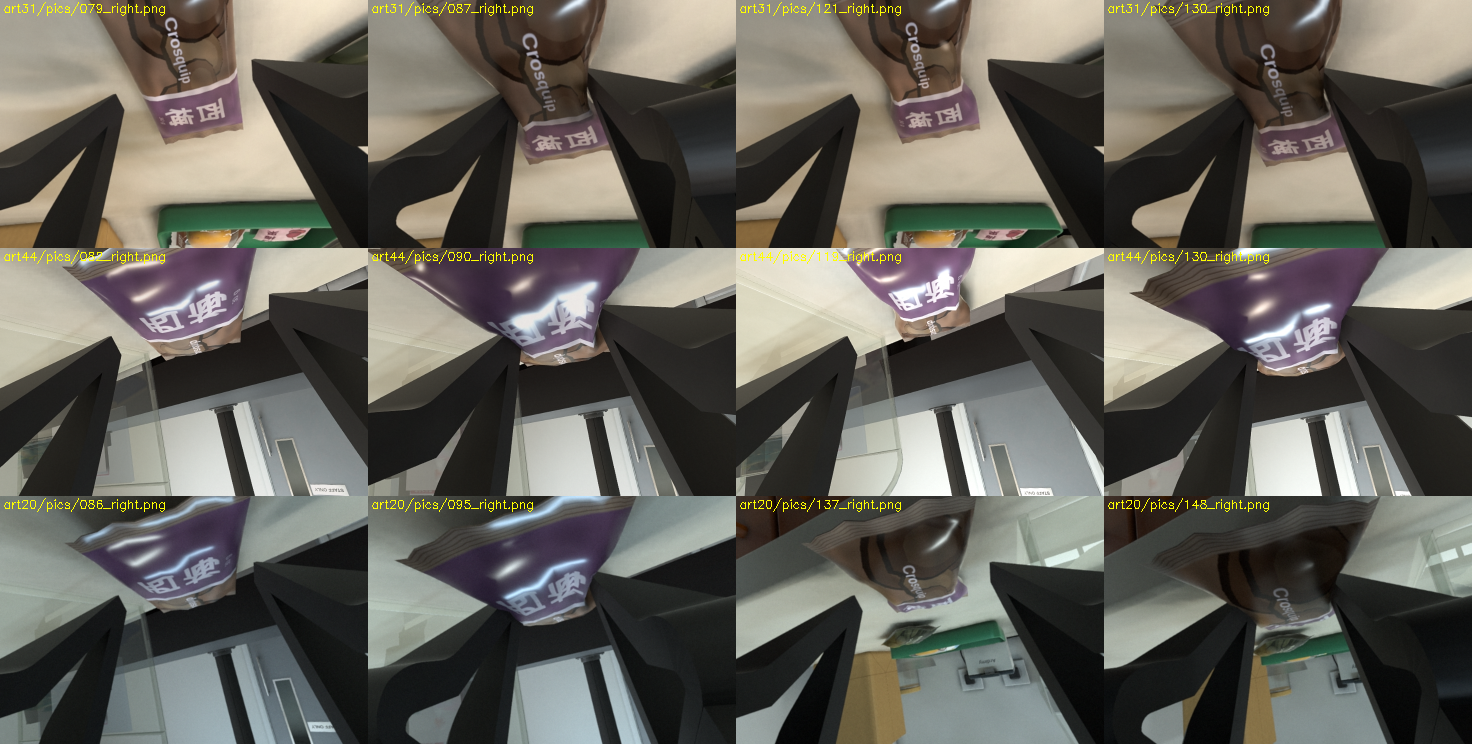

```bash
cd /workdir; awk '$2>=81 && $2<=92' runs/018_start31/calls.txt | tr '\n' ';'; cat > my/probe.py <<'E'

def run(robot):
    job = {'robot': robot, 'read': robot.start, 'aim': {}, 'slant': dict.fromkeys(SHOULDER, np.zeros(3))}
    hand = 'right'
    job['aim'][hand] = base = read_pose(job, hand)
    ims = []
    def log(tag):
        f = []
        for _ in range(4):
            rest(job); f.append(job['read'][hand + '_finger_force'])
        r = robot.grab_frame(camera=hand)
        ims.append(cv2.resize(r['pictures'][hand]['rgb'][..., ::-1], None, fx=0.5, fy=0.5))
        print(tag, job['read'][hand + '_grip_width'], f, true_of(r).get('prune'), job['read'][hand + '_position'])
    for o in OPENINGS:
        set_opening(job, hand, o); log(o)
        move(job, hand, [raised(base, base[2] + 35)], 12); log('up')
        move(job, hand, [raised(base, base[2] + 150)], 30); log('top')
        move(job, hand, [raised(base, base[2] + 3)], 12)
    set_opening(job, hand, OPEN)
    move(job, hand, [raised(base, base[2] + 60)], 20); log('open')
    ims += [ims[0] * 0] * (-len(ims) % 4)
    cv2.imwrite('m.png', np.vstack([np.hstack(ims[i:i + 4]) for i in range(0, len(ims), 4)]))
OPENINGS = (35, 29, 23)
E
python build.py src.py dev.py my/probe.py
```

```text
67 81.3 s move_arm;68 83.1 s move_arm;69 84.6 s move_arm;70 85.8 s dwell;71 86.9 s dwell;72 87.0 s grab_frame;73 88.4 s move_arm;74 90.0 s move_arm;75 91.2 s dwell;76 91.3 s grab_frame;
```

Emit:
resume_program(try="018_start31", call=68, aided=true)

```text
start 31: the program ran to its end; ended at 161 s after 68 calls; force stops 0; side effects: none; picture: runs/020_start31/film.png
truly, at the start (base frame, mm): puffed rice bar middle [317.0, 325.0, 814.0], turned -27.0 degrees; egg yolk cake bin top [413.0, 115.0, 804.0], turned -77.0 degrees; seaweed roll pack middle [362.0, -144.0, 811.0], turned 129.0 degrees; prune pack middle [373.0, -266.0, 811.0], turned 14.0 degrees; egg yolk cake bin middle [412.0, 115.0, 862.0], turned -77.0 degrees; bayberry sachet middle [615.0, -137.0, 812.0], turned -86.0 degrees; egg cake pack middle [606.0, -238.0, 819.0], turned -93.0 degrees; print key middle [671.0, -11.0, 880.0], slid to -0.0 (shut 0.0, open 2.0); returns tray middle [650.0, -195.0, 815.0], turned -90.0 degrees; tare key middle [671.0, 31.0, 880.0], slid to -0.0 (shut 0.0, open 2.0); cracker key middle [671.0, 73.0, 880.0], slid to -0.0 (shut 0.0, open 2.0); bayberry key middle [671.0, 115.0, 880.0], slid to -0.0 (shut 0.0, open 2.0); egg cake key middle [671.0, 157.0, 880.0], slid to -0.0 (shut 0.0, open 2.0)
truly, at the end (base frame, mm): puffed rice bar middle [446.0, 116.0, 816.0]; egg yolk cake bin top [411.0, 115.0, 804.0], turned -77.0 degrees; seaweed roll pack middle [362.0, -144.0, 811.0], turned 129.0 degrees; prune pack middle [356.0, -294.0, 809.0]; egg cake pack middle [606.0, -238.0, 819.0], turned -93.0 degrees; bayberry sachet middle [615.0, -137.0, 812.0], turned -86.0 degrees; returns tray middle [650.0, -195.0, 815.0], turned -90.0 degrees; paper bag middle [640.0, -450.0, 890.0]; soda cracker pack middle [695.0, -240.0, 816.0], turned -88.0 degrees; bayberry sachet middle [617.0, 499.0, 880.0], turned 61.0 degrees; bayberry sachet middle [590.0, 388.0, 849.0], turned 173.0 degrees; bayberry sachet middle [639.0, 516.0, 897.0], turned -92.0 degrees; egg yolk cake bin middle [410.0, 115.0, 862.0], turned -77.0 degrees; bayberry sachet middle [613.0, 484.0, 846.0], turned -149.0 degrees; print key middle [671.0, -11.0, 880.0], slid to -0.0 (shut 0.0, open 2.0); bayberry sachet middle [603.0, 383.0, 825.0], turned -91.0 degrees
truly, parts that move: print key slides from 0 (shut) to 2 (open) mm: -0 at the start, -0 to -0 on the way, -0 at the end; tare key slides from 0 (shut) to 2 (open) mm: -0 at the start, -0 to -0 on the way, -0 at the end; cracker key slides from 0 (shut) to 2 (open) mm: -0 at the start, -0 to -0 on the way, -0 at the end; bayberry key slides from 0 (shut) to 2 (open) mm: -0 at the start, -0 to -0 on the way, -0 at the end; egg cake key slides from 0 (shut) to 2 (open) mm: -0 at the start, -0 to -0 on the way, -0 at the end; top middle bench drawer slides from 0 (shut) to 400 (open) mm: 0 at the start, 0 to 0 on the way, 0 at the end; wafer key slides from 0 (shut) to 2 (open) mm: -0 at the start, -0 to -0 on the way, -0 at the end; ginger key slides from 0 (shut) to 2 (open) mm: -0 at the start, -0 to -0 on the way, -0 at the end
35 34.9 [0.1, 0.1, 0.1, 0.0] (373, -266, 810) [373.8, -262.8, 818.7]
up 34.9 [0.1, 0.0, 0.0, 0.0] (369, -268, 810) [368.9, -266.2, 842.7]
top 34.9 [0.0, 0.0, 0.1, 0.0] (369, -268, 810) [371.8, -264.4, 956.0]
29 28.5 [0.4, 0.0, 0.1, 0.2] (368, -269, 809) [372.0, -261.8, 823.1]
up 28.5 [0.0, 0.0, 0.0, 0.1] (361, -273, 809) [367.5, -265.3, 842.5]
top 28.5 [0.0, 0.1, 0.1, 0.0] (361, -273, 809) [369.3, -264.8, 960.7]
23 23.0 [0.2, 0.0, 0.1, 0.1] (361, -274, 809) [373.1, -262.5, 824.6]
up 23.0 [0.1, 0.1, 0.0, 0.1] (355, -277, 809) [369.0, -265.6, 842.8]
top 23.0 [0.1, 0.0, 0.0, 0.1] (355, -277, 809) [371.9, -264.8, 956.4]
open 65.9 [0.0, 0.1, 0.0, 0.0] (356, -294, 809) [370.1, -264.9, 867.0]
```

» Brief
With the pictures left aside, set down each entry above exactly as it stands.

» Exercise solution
```bash
cd /workdir; awk '$2>=81 && $2<=92' runs/018_start31/calls.txt | tr '\n' ';'; cat > my/probe.py <<'E'

def run(robot):
    job = {'robot': robot, 'read': robot.start, 'aim': {}, 'slant': dict.fromkeys(SHOULDER, np.zeros(3))}
    hand = 'right'
    job['aim'][hand] = base = read_pose(job, hand)
    ims = []
    def log(tag):
        f = []
        for _ in range(4):
            rest(job); f.append(job['read'][hand + '_finger_force'])
        r = robot.grab_frame(camera=hand)
        ims.append(cv2.resize(r['pictures'][hand]['rgb'][..., ::-1], None, fx=0.5, fy=0.5))
        print(tag, job['read'][hand + '_grip_width'], f, true_of(r).get('prune'), job['read'][hand + '_position'])
    for o in OPENINGS:
        set_opening(job, hand, o); log(o)
        move(job, hand, [raised(base, base[2] + 35)], 12); log('up')
        move(job, hand, [raised(base, base[2] + 150)], 30); log('top')
        move(job, hand, [raised(base, base[2] + 3)], 12)
    set_opening(job, hand, OPEN)
    move(job, hand, [raised(base, base[2] + 60)], 20); log('open')
    ims += [ims[0] * 0] * (-len(ims) % 4)
    cv2.imwrite('m.png', np.vstack([np.hstack(ims[i:i + 4]) for i in range(0, len(ims), 4)]))
OPENINGS = (35, 29, 23)
E
python build.py src.py dev.py my/probe.py
```

```text
67 81.3 s move_arm;68 83.1 s move_arm;69 84.6 s move_arm;70 85.8 s dwell;71 86.9 s dwell;72 87.0 s grab_frame;73 88.4 s move_arm;74 90.0 s move_arm;75 91.2 s dwell;76 91.3 s grab_frame;
```

Emit:
resume_program(try="018_start31", call=68, aided=true)

```text
start 31: the program ran to its end; ended at 161 s after 68 calls; force stops 0; side effects: none; picture: runs/020_start31/film.png
truly, at the start (base frame, mm): puffed rice bar middle [317.0, 325.0, 814.0], turned -27.0 degrees; egg yolk cake bin top [413.0, 115.0, 804.0], turned -77.0 degrees; seaweed roll pack middle [362.0, -144.0, 811.0], turned 129.0 degrees; prune pack middle [373.0, -266.0, 811.0], turned 14.0 degrees; egg yolk cake bin middle [412.0, 115.0, 862.0], turned -77.0 degrees; bayberry sachet middle [615.0, -137.0, 812.0], turned -86.0 degrees; egg cake pack middle [606.0, -238.0, 819.0], turned -93.0 degrees; print key middle [671.0, -11.0, 880.0], slid to -0.0 (shut 0.0, open 2.0); returns tray middle [650.0, -195.0, 815.0], turned -90.0 degrees; tare key middle [671.0, 31.0, 880.0], slid to -0.0 (shut 0.0, open 2.0); cracker key middle [671.0, 73.0, 880.0], slid to -0.0 (shut 0.0, open 2.0); bayberry key middle [671.0, 115.0, 880.0], slid to -0.0 (shut 0.0, open 2.0); egg cake key middle [671.0, 157.0, 880.0], slid to -0.0 (shut 0.0, open 2.0)
truly, at the end (base frame, mm): puffed rice bar middle [446.0, 116.0, 816.0]; egg yolk cake bin top [411.0, 115.0, 804.0], turned -77.0 degrees; seaweed roll pack middle [362.0, -144.0, 811.0], turned 129.0 degrees; prune pack middle [356.0, -294.0, 809.0]; egg cake pack middle [606.0, -238.0, 819.0], turned -93.0 degrees; bayberry sachet middle [615.0, -137.0, 812.0], turned -86.0 degrees; returns tray middle [650.0, -195.0, 815.0], turned -90.0 degrees; paper bag middle [640.0, -450.0, 890.0]; soda cracker pack middle [695.0, -240.0, 816.0], turned -88.0 degrees; bayberry sachet middle [617.0, 499.0, 880.0], turned 61.0 degrees; bayberry sachet middle [590.0, 388.0, 849.0], turned 173.0 degrees; bayberry sachet middle [639.0, 516.0, 897.0], turned -92.0 degrees; egg yolk cake bin middle [410.0, 115.0, 862.0], turned -77.0 degrees; bayberry sachet middle [613.0, 484.0, 846.0], turned -149.0 degrees; print key middle [671.0, -11.0, 880.0], slid to -0.0 (shut 0.0, open 2.0); bayberry sachet middle [603.0, 383.0, 825.0], turned -91.0 degrees
truly, parts that move: print key slides from 0 (shut) to 2 (open) mm: -0 at the start, -0 to -0 on the way, -0 at the end; tare key slides from 0 (shut) to 2 (open) mm: -0 at the start, -0 to -0 on the way, -0 at the end; cracker key slides from 0 (shut) to 2 (open) mm: -0 at the start, -0 to -0 on the way, -0 at the end; bayberry key slides from 0 (shut) to 2 (open) mm: -0 at the start, -0 to -0 on the way, -0 at the end; egg cake key slides from 0 (shut) to 2 (open) mm: -0 at the start, -0 to -0 on the way, -0 at the end; top middle bench drawer slides from 0 (shut) to 400 (open) mm: 0 at the start, 0 to 0 on the way, 0 at the end; wafer key slides from 0 (shut) to 2 (open) mm: -0 at the start, -0 to -0 on the way, -0 at the end; ginger key slides from 0 (shut) to 2 (open) mm: -0 at the start, -0 to -0 on the way, -0 at the end
35 34.9 [0.1, 0.1, 0.1, 0.0] (373, -266, 810) [373.8, -262.8, 818.7]
up 34.9 [0.1, 0.0, 0.0, 0.0] (369, -268, 810) [368.9, -266.2, 842.7]
top 34.9 [0.0, 0.0, 0.1, 0.0] (369, -268, 810) [371.8, -264.4, 956.0]
29 28.5 [0.4, 0.0, 0.1, 0.2] (368, -269, 809) [372.0, -261.8, 823.1]
up 28.5 [0.0, 0.0, 0.0, 0.1] (361, -273, 809) [367.5, -265.3, 842.5]
top 28.5 [0.0, 0.1, 0.1, 0.0] (361, -273, 809) [369.3, -264.8, 960.7]
23 23.0 [0.2, 0.0, 0.1, 0.1] (361, -274, 809) [373.1, -262.5, 824.6]
up 23.0 [0.1, 0.1, 0.0, 0.1] (355, -277, 809) [369.0, -265.6, 842.8]
top 23.0 [0.1, 0.0, 0.0, 0.1] (355, -277, 809) [371.9, -264.8, 956.4]
open 65.9 [0.0, 0.1, 0.0, 0.0] (356, -294, 809) [370.1, -264.9, 867.0]
```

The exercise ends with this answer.